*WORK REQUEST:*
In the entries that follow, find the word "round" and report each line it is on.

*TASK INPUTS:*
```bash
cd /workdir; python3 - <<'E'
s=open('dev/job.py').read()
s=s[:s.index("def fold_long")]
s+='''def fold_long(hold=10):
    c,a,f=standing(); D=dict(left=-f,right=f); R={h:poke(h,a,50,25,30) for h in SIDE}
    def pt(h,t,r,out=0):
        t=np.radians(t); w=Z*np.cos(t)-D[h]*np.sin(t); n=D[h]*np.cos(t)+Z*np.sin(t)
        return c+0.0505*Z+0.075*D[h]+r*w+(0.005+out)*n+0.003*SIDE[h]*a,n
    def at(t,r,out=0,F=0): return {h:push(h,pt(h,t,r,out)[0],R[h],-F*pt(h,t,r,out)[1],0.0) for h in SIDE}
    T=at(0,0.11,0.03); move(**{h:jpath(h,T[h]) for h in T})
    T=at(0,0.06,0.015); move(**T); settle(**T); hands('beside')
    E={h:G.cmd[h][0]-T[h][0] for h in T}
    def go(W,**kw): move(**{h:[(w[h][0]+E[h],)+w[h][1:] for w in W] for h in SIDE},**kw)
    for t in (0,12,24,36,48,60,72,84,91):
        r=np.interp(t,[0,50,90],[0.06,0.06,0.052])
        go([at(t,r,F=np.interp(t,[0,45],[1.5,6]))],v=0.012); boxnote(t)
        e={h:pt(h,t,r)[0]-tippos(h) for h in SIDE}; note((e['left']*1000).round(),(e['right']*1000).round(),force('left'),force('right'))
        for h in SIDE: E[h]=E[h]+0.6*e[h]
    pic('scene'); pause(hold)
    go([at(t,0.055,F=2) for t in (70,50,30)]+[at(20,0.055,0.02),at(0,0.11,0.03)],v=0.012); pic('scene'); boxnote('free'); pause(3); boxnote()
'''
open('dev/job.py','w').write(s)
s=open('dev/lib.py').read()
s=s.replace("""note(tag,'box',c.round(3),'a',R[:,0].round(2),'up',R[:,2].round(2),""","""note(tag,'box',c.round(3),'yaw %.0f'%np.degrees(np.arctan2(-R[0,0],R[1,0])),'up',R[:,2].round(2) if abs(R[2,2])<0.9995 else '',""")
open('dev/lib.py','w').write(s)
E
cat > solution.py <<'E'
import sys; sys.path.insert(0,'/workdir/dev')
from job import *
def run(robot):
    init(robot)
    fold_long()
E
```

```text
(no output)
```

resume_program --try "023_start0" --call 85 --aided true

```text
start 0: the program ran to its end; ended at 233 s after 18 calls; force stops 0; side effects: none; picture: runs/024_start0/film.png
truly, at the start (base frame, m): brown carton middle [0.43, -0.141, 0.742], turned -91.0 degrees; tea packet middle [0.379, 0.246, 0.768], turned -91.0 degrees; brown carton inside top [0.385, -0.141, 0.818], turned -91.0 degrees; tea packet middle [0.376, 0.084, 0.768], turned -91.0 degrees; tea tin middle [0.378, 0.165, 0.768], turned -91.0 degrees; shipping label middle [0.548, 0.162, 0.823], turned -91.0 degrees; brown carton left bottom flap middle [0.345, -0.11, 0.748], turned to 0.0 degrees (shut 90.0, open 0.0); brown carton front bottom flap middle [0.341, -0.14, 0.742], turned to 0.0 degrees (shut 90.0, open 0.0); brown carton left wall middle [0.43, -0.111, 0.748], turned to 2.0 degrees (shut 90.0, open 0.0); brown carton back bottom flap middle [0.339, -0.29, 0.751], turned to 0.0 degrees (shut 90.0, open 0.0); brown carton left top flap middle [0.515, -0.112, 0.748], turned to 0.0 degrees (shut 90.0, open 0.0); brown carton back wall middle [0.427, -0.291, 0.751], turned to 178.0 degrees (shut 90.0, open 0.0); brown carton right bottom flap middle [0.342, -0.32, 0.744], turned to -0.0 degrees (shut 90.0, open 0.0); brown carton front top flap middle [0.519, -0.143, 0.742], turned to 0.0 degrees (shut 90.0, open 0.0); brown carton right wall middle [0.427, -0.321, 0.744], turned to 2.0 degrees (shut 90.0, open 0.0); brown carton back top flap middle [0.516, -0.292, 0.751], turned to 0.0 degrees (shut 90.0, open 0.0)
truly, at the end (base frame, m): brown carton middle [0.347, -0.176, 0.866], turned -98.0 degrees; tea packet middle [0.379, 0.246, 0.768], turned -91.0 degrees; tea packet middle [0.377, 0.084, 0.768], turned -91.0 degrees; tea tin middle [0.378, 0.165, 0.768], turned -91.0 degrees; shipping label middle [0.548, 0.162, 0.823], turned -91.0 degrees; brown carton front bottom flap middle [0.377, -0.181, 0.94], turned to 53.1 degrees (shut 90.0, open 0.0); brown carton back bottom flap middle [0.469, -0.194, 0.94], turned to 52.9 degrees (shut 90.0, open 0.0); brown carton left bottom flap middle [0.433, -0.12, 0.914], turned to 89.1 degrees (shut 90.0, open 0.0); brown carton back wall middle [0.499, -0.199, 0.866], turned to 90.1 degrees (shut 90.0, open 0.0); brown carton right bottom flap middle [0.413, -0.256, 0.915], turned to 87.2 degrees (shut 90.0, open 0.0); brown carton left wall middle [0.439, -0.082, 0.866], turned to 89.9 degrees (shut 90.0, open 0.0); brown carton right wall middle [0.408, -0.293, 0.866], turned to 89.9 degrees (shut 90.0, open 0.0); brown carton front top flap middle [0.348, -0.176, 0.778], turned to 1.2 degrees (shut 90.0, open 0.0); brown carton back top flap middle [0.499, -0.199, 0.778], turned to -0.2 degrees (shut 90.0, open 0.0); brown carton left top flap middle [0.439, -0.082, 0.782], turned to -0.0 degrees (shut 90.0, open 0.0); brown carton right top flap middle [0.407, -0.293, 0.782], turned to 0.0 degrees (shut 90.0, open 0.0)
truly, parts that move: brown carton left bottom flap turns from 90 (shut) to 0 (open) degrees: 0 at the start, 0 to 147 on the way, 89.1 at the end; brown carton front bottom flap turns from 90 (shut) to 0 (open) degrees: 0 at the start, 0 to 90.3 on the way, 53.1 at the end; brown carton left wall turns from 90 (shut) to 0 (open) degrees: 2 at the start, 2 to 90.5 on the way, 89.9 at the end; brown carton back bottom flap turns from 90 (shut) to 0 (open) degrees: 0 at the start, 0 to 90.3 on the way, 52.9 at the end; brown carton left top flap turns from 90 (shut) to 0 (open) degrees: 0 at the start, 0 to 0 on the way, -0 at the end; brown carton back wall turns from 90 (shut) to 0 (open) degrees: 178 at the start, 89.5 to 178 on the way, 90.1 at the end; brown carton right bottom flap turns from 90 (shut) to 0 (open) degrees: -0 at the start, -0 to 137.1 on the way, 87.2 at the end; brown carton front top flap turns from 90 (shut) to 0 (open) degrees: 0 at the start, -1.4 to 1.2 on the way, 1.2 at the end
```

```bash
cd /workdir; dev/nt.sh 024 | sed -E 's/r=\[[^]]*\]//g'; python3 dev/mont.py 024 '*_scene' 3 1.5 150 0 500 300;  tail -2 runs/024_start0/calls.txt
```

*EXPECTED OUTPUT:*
        e={h:pt(h,t,r)[0]-tippos(h) for h in SIDE}; note((e['left']*1000).round(),(e['right']*1000).round(),force('left'),force('right'))
s=s.replace("""note(tag,'box',c.round(3),'a',R[:,0].round(2),'up',R[:,2].round(2),""","""note(tag,'box',c.round(3),'yaw %.0f'%np.degrees(np.arctan2(-R[0,0],R[1,0])),'up',R[:,2].round(2) if abs(R[2,2])<0.9995 else '',""")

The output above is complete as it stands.